You know, this being my third birth, I have a much better idea of when I would transfer:
When I ask myself if I should or, if the words "if xyz doesn't happen/does happen in the next 'whatever' minutes, we should transfer" come out of my mouth.
I don't want a "close call"....I don't want to realize thirty minutes after I think about it, that "if I had been in the car thirty minutes ago, I'd be at the hospital NOW instead of in my house, scared as shit, trying to get into the car" - you know?

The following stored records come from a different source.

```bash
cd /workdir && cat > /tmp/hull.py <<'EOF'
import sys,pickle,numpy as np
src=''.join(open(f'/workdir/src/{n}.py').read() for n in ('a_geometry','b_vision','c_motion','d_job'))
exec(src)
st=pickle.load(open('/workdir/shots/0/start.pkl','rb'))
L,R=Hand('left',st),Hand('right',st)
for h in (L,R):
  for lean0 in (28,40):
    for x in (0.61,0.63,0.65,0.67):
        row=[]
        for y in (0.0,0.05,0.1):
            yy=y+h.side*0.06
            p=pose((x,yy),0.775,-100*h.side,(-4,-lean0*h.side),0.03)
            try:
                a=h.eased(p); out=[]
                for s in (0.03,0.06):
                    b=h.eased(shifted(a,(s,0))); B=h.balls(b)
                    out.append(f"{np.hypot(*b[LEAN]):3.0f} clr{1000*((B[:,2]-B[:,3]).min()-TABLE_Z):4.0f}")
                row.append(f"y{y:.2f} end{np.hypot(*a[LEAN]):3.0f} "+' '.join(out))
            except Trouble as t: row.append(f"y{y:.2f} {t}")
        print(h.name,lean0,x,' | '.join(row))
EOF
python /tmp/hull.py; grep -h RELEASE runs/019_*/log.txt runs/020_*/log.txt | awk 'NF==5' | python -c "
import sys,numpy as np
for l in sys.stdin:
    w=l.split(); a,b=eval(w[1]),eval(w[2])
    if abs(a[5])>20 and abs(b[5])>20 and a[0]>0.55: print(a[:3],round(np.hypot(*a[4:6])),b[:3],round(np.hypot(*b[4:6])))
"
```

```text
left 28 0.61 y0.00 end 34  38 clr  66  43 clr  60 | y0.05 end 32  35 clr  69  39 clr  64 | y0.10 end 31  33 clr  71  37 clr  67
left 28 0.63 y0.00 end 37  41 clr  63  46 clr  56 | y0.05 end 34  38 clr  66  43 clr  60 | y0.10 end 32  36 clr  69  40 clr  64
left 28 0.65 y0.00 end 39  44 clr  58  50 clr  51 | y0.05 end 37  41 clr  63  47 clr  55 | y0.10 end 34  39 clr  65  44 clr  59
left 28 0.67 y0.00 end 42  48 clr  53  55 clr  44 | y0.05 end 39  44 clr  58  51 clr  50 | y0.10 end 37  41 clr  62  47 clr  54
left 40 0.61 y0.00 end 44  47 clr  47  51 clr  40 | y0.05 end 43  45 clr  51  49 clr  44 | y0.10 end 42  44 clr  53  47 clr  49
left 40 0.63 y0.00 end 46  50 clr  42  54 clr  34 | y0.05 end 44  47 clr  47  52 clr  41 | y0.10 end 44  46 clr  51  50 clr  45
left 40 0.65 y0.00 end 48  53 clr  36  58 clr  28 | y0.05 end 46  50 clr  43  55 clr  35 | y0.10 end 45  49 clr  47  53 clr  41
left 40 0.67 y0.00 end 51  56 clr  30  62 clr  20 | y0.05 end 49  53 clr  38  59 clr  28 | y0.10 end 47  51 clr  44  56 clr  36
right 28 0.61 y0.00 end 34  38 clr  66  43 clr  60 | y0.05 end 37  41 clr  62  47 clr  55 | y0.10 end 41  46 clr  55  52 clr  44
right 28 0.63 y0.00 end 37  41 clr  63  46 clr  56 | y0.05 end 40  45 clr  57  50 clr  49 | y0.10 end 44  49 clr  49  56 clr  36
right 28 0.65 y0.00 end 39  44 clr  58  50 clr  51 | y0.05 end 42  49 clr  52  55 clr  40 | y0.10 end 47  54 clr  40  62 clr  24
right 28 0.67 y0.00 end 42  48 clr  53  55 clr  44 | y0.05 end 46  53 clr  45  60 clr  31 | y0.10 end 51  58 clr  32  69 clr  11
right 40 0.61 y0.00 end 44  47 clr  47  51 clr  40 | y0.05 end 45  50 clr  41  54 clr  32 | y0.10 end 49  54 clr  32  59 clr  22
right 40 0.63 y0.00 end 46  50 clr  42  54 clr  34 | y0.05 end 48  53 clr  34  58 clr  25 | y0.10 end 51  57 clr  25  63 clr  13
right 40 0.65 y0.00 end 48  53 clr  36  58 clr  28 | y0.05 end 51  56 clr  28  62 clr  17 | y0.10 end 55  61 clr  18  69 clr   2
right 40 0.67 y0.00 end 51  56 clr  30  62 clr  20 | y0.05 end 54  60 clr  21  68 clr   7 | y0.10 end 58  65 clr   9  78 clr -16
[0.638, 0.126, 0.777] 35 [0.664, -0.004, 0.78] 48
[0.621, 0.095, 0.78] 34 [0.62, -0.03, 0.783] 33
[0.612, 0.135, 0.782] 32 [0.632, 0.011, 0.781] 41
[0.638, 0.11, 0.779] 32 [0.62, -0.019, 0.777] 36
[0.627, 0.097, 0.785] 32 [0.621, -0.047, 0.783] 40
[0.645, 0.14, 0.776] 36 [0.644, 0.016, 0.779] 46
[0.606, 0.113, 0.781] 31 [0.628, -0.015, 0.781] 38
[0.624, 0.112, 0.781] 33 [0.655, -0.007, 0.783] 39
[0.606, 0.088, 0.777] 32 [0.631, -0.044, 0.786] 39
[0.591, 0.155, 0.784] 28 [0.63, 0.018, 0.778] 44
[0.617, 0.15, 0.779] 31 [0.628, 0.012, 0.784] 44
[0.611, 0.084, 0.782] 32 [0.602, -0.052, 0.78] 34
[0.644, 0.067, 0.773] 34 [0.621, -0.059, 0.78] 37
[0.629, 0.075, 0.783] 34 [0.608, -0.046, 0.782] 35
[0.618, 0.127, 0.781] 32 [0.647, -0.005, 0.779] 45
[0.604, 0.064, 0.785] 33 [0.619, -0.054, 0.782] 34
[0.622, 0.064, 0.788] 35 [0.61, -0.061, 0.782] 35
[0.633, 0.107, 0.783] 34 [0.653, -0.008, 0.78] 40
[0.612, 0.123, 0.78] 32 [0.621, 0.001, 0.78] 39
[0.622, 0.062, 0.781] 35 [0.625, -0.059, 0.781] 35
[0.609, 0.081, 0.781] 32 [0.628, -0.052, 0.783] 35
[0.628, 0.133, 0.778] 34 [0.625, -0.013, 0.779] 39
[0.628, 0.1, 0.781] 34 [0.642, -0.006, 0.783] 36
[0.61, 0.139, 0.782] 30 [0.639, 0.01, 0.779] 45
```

At no point during my last two births did transferring enter into my mind. So I know that's not something I do when I'm in moments of extreme intensity or in transition or whatever...so if I DID have that thought, if things were really intense and I thought to myself "I wonder if this is really okay, I wonder if I should be getting in the car" - I'd just rather get in the car. Hell, I can always birth in the car outside the hospital or in the bushes behind the emergency room if everything is "okay" by the time I actually get there! I've been trying to have an outdoor birth since my fist one, anyway! haha. Can you imagine, giving birth behind the hospital and then going home without ever checking in? Geez luoise would that be nuts. But I have been called crazy.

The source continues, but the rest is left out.